This guide is for informational purposes only and does not constitute tax advice.
If you have moved to Latvia recently, or you are based here but not yet a tax resident, and you hold or trade crypto — there is a change from 2025 that is directly relevant to you.
In short: Latvia removed the withholding tax on crypto sales for non-residents. Here is what that means in practice.
What the rule used to be
Until the end of 2024, any crypto exchange licensed in Latvia was required to withhold 3% from payouts when a non-resident sold crypto assets. The money came out before you saw it, and reclaiming it meant paperwork, tax certificates, and dealing with bureaucracy most people would rather avoid.
For a small country trying to attract crypto businesses, this was a real problem. No comparable EU country had the same rule, and exchanges had little reason to base themselves in Latvia because of it.
What changed in April 2025
Latvia’s parliament — the Saeima — passed amendments to the Personal Income Tax Law on 10 April 2025. The key addition was a transitional provision stating that from 1 January 2025 until 31 December 2027, income that a non-resident individual earns from selling publicly traded crypto assets is not taxable in Latvia.
The 3% withholding is gone, backdated to the start of 2025.
The law also swapped the word “cryptocurrency” for “crypto assets” throughout, bringing it in line with EU terminology under MiCA. The practical effect for you is the same.

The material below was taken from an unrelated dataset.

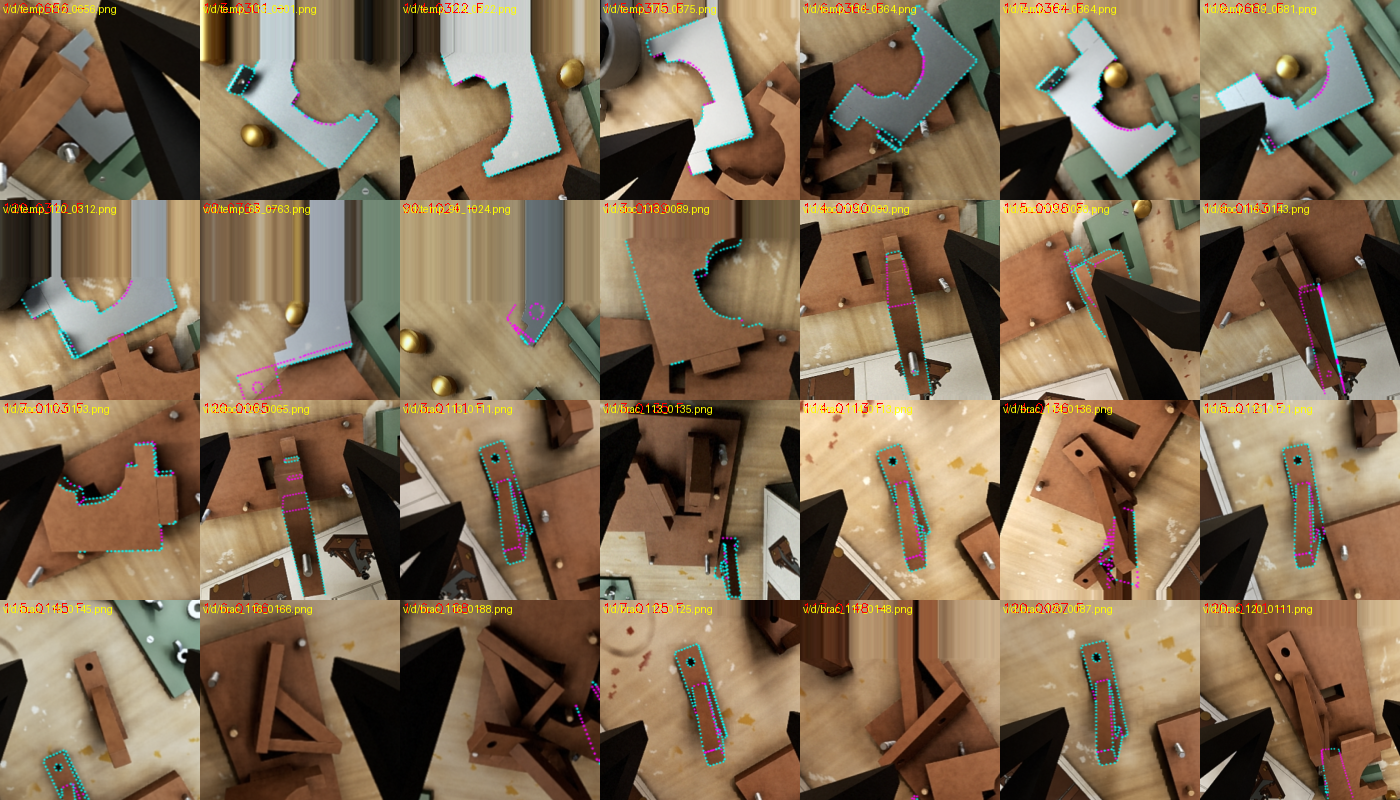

Wait — am I actually a non-resident?
This is the part that trips up a lot of people who have recently moved to Latvia. There are three separate things that often get confused:
- Having a residence permit (temporary or permanent)
- Being a tax resident
- Being a non-resident for tax purposes
A residence permit does not determine your tax status. Those are two different systems.
Under Latvian law, you become a tax resident if any of the following apply:
- You have a declared place of residence in Latvia
- You have spent 183 days or more in Latvia during a calendar year
- Latvia is your centre of vital interests — meaning your family lives here, you own property here, or this is where most of your income comes from
If none of those apply — say, you spend most of your time abroad, have no registered address in Latvia, and Latvia is not the centre of your life — then you are likely a non-resident for tax purposes, even if you hold a Latvian residence permit.
The exemption in this article applies to non-residents. If you are a Latvian tax resident, your crypto gains are taxable under the standard rules regardless of this change.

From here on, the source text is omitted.